Чаров появился у Палицына, когда вызванный к нему лекарь давал наставления его заплаканной супруге, настоятельно советуя послать за священником. Отрекомендовавшись, он был немедленно проведен в кабинет, где на кожаном диване лежал высоко на подушках Кондратий Матвеевич. Запах рвоты витал в напитанном удушливыми миазмами воздухе. Врач дал ему крепкий настой горчицы и после того, как желудок освободился, больному полегчало.
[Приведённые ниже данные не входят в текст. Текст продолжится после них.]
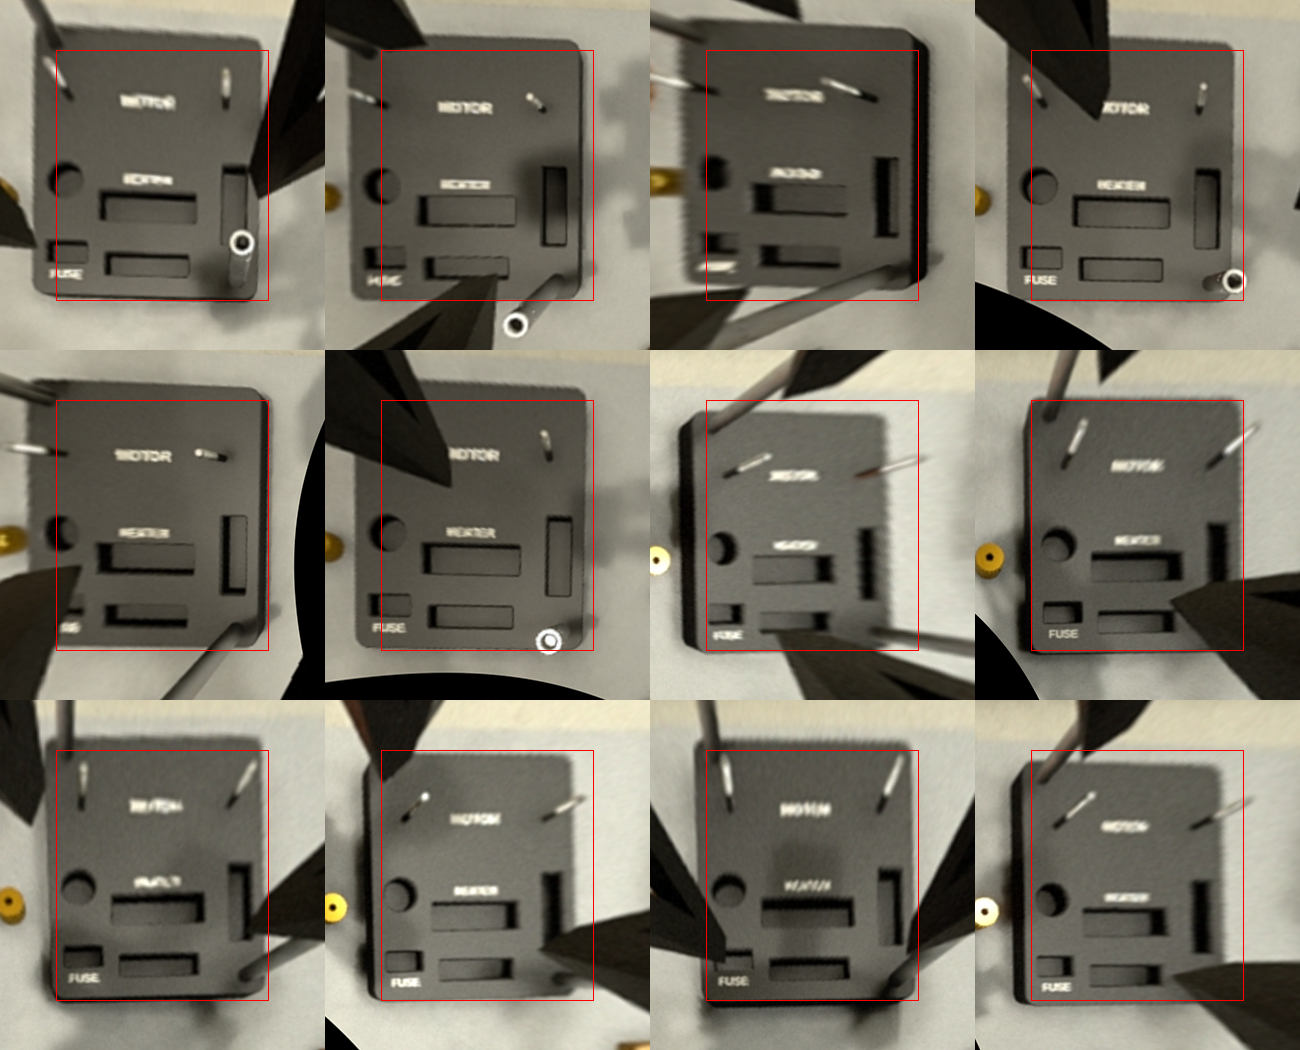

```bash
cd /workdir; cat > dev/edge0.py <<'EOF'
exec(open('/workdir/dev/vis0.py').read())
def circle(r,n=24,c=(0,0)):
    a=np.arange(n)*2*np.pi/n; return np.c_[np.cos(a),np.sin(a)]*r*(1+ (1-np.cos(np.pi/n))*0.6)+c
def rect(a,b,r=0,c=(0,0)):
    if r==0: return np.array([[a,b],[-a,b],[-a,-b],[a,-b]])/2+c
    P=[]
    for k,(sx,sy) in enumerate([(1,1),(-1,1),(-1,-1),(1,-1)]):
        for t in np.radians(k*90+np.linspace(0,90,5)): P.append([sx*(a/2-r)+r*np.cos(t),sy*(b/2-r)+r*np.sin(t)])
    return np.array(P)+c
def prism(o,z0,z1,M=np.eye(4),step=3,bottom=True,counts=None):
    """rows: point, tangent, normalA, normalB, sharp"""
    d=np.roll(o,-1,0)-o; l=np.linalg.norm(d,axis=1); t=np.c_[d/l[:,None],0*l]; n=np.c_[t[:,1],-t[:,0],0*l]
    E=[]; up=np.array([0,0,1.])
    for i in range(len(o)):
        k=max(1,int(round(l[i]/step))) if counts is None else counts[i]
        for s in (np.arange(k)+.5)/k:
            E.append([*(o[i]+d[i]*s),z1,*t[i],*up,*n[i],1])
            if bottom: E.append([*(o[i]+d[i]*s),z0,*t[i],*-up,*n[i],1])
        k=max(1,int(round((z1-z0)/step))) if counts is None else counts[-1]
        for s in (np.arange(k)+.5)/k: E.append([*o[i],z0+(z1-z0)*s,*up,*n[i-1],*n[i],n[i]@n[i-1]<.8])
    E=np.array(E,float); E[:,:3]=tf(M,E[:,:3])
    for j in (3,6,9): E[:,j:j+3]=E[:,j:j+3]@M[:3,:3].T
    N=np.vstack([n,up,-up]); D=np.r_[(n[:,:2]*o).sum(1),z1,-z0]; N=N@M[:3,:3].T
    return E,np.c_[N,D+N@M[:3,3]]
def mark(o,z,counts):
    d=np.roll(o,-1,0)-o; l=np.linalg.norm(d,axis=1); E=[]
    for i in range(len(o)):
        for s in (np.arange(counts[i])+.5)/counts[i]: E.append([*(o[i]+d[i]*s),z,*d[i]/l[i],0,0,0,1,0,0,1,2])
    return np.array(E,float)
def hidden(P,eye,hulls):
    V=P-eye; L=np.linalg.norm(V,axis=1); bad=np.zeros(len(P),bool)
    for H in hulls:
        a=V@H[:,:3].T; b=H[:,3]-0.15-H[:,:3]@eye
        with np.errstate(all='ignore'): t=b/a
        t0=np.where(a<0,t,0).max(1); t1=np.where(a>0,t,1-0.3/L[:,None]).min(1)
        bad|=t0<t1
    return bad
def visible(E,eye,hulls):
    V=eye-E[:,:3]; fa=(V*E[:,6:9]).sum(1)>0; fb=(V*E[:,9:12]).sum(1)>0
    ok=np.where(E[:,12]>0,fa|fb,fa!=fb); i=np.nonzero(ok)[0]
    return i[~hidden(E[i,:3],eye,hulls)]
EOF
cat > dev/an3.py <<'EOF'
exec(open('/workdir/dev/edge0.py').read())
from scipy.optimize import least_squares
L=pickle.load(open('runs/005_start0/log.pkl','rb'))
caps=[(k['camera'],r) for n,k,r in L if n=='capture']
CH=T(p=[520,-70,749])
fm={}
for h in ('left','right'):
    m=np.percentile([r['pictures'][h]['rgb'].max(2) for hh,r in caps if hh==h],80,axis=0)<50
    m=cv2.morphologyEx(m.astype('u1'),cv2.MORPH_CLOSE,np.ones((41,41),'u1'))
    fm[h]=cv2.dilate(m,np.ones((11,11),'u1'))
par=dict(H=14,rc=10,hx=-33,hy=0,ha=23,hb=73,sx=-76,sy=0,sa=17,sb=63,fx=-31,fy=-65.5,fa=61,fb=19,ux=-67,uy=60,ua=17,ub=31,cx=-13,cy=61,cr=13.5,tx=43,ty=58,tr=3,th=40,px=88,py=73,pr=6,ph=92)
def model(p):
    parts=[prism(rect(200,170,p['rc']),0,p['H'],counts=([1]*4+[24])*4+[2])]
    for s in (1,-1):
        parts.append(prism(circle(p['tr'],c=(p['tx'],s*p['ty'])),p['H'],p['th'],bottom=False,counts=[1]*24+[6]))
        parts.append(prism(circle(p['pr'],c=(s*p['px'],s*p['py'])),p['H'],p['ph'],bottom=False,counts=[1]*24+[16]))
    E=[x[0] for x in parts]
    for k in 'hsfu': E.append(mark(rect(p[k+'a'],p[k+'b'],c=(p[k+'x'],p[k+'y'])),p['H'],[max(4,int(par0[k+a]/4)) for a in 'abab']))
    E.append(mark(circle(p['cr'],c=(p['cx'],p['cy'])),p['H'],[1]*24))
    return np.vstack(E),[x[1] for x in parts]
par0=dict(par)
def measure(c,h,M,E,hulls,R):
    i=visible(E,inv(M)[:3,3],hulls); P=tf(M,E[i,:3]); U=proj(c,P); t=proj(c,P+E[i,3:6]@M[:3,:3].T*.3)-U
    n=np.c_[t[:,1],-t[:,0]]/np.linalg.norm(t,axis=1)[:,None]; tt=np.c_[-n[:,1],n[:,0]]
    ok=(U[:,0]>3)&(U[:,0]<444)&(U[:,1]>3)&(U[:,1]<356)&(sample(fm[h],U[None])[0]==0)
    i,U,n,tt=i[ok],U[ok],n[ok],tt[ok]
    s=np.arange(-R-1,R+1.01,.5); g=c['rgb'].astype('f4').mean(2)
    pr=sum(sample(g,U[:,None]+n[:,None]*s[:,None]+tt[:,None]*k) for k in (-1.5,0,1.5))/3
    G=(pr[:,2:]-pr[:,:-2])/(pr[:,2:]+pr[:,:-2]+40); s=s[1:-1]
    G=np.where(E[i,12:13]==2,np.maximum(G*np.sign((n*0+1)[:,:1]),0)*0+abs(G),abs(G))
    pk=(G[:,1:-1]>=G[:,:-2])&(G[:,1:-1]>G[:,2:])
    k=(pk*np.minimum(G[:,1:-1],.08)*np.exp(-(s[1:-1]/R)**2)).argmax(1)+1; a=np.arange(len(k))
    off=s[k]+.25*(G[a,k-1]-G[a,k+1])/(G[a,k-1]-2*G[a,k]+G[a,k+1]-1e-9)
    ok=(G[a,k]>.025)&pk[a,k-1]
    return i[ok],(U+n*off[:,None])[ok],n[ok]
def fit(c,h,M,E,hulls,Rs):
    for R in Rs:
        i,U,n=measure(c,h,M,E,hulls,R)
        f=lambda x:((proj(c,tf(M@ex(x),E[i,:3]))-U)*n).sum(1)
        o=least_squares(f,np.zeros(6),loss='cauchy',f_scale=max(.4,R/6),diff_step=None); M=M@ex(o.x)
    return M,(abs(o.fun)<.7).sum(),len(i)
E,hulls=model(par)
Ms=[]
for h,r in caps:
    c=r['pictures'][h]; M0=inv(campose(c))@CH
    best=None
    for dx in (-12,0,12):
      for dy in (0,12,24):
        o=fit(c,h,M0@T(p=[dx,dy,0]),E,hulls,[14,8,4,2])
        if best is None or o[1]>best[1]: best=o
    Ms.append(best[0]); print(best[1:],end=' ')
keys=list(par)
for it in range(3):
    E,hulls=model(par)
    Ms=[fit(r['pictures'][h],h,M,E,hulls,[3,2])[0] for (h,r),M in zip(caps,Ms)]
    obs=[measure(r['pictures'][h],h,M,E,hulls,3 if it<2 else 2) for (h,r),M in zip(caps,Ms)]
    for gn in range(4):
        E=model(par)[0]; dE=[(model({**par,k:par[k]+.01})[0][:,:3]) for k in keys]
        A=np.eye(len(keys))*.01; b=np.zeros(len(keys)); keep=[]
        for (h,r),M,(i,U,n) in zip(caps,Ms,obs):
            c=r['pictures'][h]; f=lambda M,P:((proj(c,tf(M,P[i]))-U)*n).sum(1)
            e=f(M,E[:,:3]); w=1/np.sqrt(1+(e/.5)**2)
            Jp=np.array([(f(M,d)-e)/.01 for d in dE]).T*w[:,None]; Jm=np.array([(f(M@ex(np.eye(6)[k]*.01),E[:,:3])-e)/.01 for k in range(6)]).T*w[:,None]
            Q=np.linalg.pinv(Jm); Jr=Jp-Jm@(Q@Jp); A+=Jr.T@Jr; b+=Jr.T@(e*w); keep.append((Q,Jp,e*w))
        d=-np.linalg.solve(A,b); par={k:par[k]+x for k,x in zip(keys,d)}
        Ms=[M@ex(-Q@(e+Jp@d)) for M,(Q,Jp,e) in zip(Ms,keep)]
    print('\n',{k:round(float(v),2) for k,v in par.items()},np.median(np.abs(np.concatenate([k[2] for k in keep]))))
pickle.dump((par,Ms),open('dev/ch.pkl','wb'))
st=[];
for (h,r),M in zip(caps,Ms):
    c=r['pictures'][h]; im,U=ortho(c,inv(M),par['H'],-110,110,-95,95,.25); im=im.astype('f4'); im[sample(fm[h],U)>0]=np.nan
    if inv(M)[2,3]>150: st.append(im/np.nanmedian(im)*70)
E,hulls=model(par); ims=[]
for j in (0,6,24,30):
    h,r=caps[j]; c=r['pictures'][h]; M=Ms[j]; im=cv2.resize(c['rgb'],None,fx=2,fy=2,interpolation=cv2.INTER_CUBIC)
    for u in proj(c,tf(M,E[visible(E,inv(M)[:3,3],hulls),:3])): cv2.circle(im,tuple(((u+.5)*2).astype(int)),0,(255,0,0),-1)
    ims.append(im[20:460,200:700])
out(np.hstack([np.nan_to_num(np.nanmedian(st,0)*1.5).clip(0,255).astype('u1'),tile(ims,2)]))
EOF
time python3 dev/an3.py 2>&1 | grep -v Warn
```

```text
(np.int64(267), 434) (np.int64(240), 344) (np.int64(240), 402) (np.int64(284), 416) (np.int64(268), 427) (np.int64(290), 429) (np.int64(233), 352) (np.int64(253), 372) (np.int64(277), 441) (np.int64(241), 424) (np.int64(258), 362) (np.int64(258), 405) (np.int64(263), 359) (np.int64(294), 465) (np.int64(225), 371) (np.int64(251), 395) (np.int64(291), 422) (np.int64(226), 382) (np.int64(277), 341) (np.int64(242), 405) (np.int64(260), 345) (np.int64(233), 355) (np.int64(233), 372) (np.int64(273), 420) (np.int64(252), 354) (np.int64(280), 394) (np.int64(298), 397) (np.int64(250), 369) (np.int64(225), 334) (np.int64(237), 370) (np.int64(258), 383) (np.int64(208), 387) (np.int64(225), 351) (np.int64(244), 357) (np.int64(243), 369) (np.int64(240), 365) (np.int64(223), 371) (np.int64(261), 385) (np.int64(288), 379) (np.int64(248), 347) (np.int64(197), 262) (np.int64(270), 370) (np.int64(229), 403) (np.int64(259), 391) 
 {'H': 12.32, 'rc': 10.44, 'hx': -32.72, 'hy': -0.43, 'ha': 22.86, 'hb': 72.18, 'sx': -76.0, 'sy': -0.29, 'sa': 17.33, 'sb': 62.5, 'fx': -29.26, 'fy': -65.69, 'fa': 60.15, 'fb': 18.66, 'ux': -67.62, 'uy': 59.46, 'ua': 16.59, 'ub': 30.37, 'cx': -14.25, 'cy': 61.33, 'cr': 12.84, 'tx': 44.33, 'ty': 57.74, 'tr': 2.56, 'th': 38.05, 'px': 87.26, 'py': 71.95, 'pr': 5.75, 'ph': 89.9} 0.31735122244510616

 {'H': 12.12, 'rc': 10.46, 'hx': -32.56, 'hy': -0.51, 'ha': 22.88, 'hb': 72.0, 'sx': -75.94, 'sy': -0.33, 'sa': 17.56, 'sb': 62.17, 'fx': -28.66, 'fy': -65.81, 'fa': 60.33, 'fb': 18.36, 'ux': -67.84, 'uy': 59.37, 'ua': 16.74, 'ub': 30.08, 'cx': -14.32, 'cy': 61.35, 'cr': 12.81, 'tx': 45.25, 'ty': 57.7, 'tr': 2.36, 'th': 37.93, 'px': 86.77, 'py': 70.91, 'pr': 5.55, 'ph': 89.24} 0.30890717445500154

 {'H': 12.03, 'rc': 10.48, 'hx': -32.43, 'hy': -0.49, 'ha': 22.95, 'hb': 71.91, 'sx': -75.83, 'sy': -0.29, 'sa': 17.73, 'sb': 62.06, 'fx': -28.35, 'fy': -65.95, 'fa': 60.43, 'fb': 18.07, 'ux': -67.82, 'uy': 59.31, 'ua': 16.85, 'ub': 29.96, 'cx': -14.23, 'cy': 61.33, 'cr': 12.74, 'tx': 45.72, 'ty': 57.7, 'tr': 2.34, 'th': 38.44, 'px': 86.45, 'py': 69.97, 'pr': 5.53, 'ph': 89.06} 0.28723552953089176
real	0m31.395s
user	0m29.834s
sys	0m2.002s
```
— Из присланной вами записки я понял, вы желали сообщить мне нечто важное, — опустился на край дивана Сергей.
— Столяра убил его кучер Джозеф. Об этом мне поведал сам Кавендиш, — часто дыша, пролепетал Палицын и затрясся в надсадном кашле. — Извините, — вытирая платком буро-желтую слюну, он сделал попытку улыбнуться.
«Он признался, будучи уверенным, что его слова ты унесешь в могилу», — мысленно продолжил диалог Чаров, вслух же спросил.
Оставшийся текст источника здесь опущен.